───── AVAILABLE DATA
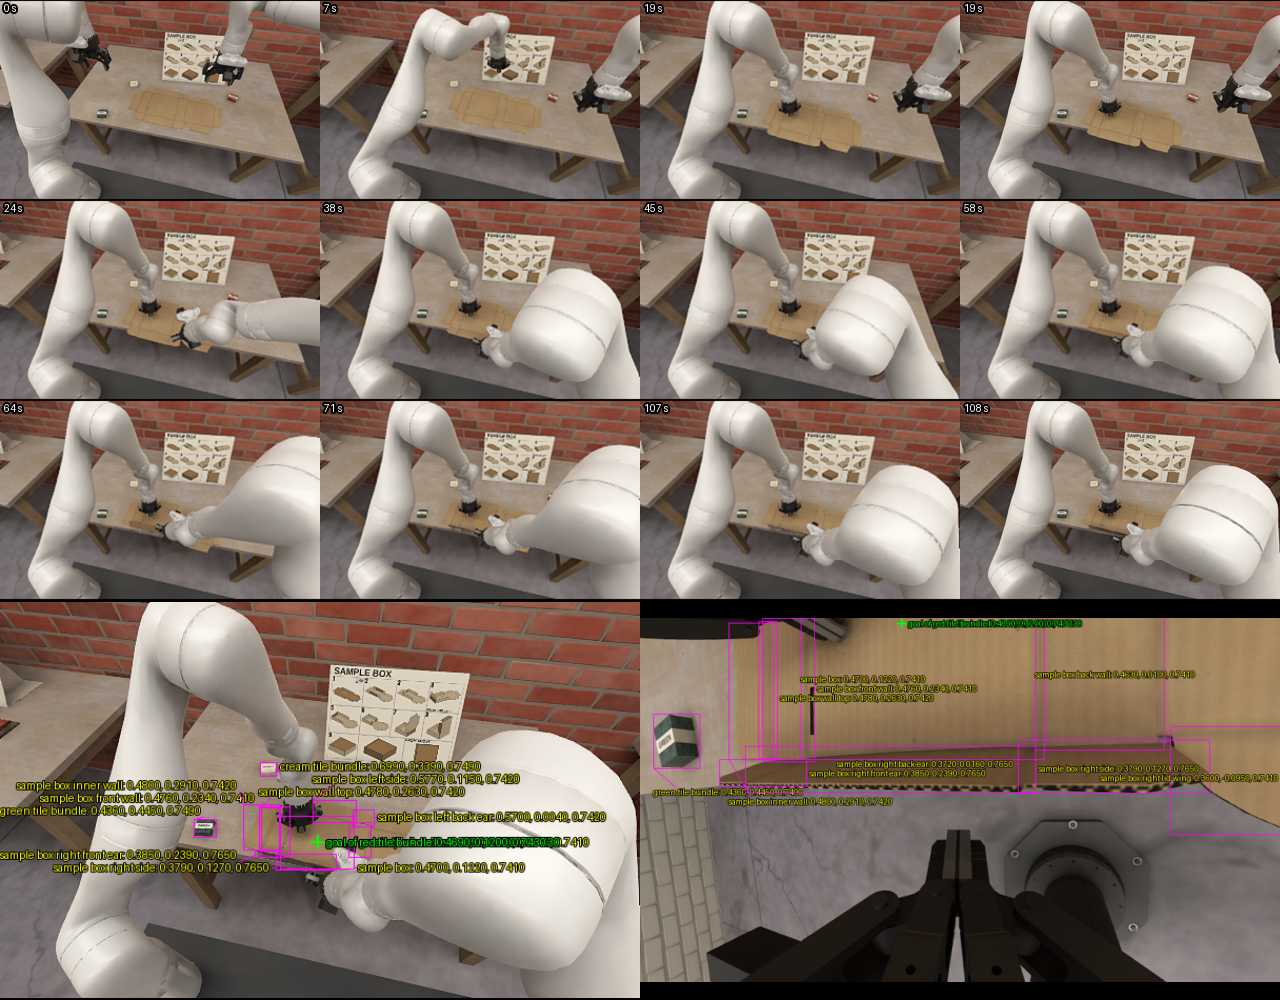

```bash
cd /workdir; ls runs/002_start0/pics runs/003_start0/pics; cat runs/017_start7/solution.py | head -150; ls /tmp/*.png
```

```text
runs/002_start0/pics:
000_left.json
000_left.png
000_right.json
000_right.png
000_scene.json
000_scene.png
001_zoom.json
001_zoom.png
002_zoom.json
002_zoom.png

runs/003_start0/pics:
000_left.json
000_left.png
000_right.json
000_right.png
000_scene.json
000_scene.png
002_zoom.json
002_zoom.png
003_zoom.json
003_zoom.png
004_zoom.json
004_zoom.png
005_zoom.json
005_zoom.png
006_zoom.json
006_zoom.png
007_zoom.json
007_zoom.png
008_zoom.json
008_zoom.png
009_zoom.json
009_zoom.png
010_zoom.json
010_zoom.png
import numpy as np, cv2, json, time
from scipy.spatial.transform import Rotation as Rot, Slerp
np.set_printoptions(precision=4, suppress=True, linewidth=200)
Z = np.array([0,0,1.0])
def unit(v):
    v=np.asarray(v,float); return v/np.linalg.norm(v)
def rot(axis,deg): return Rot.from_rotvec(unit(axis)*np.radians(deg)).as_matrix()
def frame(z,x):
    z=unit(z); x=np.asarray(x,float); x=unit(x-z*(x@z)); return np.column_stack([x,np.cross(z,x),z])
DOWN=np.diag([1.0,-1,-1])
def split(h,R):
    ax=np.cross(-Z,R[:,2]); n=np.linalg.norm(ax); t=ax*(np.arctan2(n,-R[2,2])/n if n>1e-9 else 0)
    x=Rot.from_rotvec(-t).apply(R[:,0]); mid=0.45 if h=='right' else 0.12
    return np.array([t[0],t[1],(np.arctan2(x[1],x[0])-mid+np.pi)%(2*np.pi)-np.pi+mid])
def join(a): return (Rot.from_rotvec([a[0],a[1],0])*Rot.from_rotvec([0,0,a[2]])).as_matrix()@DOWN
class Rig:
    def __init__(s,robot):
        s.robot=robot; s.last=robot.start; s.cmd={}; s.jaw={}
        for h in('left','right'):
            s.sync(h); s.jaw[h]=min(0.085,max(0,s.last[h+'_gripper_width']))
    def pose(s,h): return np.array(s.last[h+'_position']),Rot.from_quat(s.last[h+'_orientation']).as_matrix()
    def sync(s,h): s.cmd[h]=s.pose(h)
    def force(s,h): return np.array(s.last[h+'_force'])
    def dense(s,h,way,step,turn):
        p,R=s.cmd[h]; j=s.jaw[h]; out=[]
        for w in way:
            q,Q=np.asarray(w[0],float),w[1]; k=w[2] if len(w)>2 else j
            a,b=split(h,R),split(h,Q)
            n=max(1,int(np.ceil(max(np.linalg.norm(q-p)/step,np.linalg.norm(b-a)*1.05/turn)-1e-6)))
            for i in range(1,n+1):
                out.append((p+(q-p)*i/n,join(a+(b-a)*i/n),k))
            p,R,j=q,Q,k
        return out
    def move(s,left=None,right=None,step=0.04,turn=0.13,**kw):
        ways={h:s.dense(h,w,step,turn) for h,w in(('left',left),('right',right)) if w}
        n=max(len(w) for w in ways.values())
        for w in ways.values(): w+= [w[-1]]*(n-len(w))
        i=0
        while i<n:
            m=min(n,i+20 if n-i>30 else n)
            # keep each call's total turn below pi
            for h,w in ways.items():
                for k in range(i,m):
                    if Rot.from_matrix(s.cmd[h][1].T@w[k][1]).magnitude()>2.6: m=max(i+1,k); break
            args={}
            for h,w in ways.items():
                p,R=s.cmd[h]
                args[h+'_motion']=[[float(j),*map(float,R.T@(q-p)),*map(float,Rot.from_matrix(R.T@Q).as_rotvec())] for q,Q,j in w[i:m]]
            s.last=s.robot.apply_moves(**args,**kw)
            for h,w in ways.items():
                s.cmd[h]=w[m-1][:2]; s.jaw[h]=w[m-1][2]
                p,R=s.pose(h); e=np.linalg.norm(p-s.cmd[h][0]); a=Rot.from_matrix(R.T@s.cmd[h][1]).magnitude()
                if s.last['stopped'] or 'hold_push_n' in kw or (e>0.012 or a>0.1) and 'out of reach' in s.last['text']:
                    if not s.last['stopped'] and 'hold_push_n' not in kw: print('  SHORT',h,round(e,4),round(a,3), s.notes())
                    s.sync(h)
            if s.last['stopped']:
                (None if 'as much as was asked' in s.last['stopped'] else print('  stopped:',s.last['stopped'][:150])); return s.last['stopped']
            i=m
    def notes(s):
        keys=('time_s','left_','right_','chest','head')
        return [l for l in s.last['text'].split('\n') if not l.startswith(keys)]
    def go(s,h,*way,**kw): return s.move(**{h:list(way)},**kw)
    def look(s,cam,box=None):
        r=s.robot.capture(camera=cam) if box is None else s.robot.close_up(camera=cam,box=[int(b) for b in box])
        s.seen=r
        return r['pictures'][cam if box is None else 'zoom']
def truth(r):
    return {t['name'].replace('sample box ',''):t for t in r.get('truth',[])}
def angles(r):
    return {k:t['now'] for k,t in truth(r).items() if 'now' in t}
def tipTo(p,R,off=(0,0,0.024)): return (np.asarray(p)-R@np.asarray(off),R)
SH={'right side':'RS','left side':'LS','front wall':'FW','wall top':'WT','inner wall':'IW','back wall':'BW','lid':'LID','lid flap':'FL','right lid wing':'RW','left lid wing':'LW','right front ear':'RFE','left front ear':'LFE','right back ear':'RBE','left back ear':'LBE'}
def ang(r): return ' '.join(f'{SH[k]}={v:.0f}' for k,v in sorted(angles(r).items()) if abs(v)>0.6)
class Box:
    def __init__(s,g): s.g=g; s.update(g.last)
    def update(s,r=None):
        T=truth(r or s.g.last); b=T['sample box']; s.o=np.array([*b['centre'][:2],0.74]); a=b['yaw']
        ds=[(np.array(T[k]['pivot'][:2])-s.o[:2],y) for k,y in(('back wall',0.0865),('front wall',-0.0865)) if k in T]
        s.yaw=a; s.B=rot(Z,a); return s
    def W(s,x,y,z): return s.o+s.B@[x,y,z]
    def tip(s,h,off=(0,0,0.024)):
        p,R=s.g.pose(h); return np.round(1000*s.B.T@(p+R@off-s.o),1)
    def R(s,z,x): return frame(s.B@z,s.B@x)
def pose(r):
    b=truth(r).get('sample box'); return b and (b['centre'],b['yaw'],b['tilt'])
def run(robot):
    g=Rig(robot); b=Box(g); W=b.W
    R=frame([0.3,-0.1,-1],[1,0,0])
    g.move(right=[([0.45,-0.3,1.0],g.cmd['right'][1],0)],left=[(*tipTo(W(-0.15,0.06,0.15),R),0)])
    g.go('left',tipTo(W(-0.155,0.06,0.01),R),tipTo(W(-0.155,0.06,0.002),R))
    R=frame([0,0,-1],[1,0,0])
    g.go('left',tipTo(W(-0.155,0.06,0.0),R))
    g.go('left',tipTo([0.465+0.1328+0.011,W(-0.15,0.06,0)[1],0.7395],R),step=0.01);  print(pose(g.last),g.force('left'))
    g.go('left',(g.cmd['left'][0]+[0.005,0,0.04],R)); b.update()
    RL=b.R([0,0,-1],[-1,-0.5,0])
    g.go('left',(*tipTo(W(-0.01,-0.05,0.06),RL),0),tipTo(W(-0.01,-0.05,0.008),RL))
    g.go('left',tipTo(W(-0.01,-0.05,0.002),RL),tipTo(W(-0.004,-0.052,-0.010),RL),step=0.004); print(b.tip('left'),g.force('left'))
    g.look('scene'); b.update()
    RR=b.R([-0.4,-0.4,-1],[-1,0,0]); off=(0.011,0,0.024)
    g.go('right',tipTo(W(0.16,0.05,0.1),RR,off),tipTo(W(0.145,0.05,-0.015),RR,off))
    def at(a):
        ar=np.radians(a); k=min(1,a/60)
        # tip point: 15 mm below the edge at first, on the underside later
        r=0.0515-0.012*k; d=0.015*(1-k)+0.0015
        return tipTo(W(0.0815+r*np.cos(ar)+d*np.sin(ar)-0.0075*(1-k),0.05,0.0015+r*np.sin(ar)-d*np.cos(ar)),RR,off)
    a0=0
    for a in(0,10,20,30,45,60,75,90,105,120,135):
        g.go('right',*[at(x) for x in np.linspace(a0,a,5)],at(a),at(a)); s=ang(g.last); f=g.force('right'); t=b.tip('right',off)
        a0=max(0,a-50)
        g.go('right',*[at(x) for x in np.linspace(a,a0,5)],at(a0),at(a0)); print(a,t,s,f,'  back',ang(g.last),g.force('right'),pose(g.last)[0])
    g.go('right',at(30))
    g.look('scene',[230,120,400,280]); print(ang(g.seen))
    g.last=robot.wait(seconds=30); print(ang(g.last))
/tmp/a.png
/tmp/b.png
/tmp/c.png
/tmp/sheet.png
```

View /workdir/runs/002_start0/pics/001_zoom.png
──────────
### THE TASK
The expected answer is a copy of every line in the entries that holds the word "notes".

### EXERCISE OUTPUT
                    if not s.last['stopped'] and 'hold_push_n' not in kw: print('  SHORT',h,round(e,4),round(a,3), s.notes())
    def notes(s):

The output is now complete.